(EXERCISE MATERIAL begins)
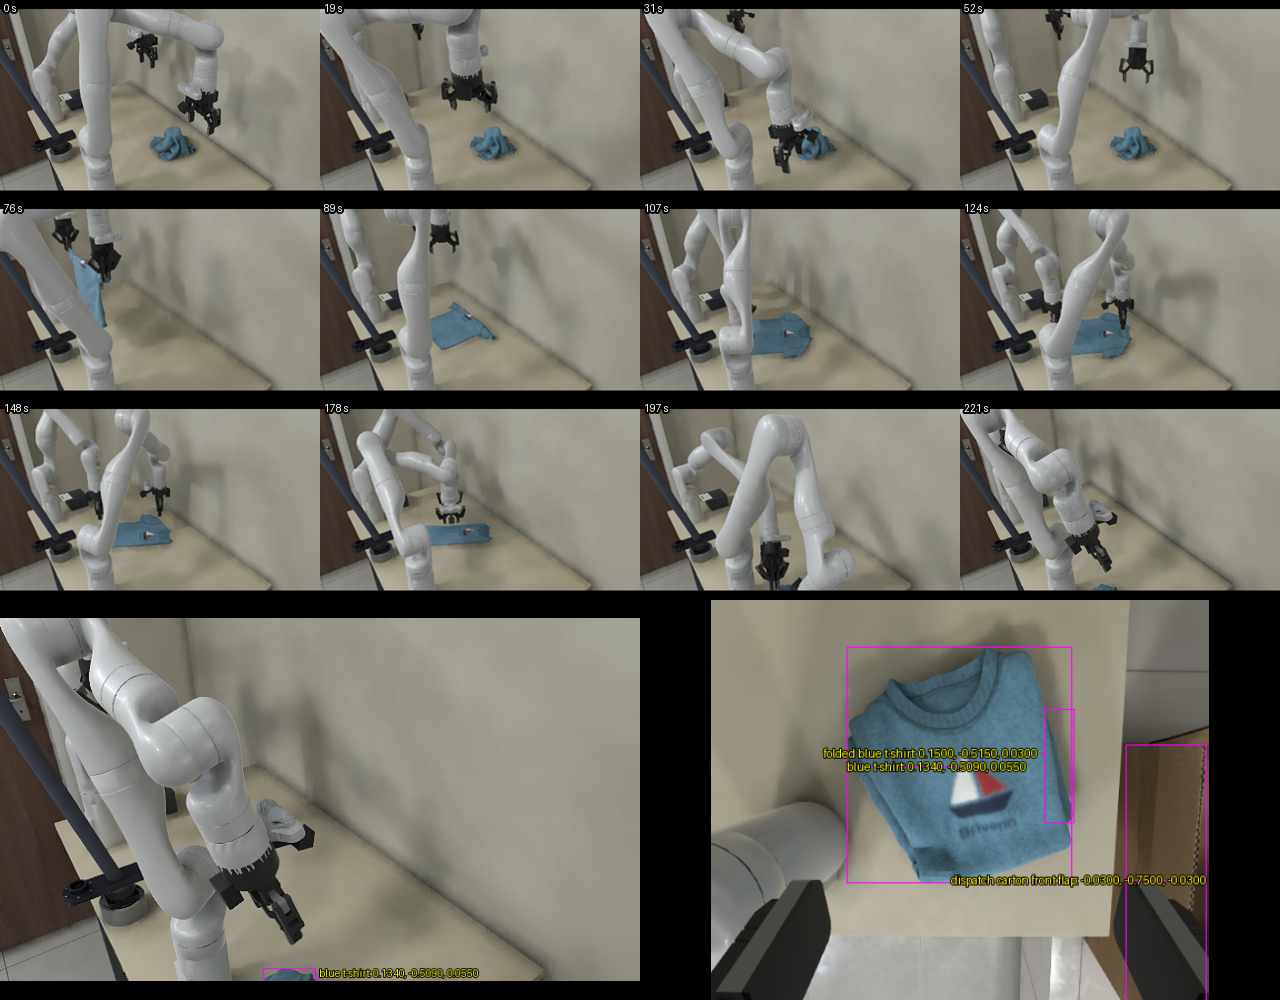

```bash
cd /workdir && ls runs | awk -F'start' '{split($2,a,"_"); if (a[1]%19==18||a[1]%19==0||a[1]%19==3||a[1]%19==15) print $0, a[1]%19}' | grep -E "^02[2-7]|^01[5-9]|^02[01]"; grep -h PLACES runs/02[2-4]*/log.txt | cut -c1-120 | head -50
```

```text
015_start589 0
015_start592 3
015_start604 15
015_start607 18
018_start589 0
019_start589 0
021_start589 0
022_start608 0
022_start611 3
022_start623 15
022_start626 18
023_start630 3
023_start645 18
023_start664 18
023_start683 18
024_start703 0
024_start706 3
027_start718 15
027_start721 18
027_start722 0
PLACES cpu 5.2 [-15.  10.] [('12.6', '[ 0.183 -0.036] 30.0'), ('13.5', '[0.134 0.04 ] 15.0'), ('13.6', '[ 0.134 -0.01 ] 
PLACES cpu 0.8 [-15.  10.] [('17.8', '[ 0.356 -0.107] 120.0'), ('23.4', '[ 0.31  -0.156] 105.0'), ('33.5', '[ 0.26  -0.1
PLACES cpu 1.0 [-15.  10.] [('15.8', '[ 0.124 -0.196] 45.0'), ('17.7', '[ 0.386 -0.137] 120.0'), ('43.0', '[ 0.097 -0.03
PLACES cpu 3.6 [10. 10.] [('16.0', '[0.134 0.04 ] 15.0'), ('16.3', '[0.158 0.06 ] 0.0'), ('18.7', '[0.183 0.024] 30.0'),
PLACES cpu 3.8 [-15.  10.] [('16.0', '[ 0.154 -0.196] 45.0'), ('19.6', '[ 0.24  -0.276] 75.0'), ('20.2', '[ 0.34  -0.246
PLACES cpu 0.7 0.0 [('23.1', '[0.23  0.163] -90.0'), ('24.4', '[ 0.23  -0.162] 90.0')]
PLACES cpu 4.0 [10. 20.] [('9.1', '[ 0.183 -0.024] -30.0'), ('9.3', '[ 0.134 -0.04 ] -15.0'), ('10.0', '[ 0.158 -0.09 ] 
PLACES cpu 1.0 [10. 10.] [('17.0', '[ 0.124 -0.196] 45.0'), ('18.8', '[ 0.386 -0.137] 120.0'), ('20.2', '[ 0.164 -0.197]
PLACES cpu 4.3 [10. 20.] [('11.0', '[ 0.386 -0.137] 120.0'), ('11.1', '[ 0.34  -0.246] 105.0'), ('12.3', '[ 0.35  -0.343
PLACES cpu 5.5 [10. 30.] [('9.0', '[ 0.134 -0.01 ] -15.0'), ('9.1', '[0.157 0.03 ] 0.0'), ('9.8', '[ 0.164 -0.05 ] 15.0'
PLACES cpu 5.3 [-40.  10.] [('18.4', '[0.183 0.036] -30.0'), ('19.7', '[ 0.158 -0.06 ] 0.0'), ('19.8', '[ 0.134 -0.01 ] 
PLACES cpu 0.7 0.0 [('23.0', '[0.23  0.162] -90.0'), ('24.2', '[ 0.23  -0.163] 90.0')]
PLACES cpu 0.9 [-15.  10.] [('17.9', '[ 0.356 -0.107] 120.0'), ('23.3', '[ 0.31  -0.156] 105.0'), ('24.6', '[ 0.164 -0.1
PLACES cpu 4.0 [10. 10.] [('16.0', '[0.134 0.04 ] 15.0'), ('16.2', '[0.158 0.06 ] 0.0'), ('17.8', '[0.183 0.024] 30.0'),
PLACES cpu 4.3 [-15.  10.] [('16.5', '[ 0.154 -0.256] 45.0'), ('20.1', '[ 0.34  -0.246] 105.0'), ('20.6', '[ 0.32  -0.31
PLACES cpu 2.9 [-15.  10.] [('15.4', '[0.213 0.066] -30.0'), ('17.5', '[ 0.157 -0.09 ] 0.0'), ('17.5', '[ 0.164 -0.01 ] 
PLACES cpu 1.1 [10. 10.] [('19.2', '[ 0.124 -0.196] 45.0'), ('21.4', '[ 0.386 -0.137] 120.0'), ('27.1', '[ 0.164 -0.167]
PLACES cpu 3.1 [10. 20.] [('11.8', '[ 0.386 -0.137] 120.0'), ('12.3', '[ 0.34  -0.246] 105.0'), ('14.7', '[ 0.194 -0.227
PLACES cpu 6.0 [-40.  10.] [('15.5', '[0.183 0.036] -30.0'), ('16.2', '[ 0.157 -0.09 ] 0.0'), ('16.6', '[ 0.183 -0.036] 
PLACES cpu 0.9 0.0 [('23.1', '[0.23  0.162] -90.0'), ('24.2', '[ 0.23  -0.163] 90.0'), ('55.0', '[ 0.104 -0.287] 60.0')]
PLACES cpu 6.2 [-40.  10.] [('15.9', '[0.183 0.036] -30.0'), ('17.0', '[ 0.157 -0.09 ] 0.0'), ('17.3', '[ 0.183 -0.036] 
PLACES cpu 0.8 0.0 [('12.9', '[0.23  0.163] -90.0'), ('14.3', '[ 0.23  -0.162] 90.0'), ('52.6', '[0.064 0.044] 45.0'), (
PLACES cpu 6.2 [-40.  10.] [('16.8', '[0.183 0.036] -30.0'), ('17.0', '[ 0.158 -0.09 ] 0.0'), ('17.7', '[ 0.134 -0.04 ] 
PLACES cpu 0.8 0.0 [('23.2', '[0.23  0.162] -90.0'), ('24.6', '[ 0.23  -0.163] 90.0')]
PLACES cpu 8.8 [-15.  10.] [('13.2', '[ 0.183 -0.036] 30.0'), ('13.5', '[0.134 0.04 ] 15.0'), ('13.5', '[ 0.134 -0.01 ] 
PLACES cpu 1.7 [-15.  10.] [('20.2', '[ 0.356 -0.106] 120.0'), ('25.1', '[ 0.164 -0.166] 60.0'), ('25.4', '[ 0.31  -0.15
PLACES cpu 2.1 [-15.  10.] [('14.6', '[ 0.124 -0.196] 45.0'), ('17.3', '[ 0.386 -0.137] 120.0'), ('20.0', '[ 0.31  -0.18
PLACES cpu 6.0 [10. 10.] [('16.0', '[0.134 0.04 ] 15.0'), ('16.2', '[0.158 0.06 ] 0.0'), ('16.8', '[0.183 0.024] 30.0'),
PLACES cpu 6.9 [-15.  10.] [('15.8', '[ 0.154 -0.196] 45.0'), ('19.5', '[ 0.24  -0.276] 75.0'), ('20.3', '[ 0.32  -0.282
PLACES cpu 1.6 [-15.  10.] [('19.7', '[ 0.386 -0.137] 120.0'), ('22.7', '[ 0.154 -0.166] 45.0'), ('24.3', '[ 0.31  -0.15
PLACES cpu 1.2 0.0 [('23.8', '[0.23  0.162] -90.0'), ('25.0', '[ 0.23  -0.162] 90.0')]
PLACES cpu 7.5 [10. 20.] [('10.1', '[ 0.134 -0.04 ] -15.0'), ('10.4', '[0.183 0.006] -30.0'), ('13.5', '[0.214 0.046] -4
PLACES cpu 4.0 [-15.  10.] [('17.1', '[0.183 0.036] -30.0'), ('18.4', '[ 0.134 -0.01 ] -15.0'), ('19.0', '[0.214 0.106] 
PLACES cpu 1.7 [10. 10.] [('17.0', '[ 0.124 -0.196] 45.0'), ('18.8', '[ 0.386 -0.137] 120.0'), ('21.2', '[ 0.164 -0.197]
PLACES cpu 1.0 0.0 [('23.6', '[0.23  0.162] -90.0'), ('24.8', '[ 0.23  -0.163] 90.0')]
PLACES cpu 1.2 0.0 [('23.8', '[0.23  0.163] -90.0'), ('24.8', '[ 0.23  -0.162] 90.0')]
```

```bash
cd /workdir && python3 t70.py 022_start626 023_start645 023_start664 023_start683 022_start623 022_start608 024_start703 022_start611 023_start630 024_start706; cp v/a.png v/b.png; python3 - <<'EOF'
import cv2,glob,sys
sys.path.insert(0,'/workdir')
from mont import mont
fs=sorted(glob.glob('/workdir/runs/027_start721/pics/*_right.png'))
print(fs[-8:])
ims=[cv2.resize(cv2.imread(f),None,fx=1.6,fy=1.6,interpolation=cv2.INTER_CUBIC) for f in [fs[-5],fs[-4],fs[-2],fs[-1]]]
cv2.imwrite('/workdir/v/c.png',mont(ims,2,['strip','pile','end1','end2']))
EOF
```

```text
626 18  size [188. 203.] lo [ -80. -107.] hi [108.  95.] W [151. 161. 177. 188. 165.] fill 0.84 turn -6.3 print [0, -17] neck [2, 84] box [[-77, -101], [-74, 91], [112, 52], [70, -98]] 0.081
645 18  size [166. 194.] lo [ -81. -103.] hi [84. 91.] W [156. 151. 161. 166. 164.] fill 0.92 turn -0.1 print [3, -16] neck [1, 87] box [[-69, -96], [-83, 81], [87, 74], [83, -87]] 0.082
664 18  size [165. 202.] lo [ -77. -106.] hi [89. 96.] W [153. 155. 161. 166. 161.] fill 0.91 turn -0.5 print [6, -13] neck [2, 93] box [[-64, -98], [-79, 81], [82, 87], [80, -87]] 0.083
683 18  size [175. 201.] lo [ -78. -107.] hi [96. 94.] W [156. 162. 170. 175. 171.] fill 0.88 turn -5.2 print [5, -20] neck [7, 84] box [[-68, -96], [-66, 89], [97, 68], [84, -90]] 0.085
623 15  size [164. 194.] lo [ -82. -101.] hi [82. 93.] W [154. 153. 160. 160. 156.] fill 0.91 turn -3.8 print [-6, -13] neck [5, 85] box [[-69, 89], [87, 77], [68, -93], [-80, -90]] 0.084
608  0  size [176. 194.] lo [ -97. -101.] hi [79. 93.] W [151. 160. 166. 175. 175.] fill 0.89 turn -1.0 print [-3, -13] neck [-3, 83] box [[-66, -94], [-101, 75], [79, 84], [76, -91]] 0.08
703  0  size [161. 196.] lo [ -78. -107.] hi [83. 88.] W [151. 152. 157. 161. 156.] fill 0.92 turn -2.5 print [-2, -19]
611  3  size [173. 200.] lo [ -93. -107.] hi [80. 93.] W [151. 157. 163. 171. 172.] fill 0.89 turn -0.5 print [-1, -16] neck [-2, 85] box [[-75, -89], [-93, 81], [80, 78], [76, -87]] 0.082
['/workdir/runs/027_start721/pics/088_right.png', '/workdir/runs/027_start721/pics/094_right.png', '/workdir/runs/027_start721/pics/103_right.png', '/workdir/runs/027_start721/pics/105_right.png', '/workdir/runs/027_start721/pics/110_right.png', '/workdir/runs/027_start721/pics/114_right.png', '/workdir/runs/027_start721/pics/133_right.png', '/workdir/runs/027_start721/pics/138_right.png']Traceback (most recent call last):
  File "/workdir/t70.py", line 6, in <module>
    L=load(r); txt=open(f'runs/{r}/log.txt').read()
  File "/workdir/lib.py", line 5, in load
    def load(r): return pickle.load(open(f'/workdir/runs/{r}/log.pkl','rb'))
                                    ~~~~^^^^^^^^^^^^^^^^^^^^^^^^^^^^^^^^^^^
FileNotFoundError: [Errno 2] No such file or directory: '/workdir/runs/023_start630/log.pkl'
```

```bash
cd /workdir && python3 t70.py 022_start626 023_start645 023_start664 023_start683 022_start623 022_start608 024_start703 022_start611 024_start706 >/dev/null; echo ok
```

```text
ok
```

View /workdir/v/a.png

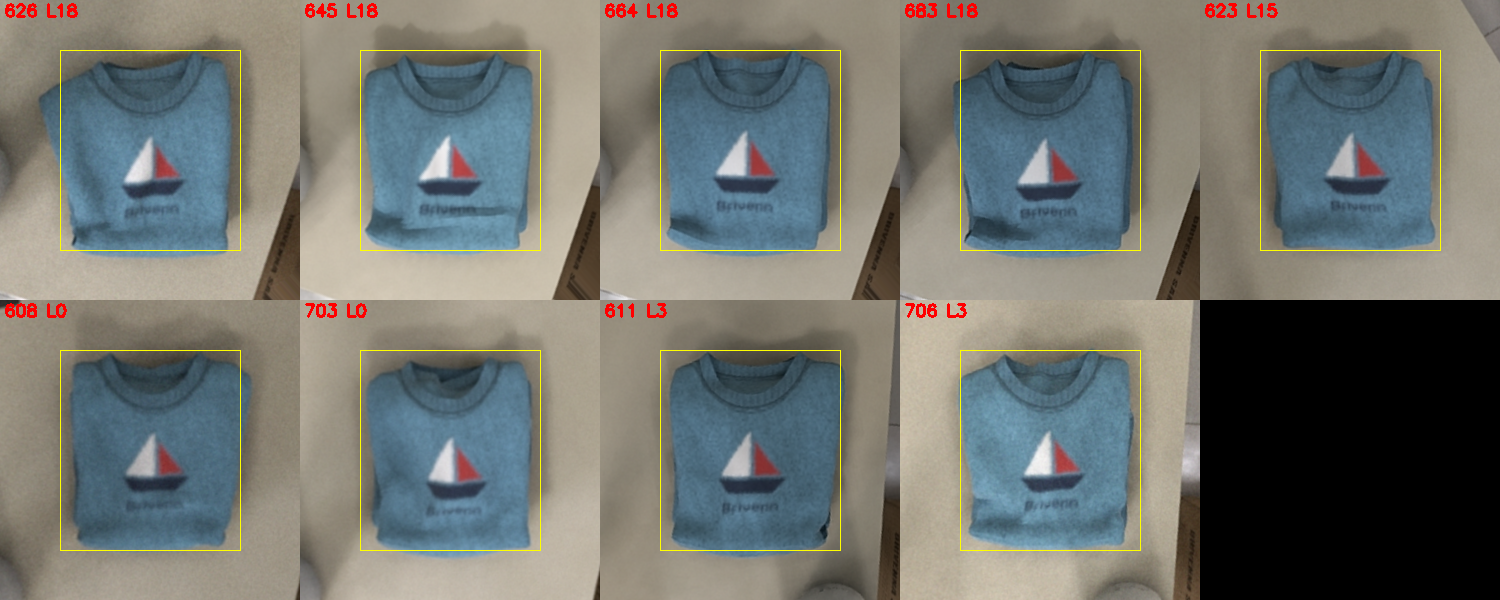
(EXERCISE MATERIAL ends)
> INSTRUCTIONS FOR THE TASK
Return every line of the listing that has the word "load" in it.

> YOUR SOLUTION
    L=load(r); txt=open(f'runs/{r}/log.txt').read()
  File "/workdir/lib.py", line 5, in load
    def load(r): return pickle.load(open(f'/workdir/runs/{r}/log.pkl','rb'))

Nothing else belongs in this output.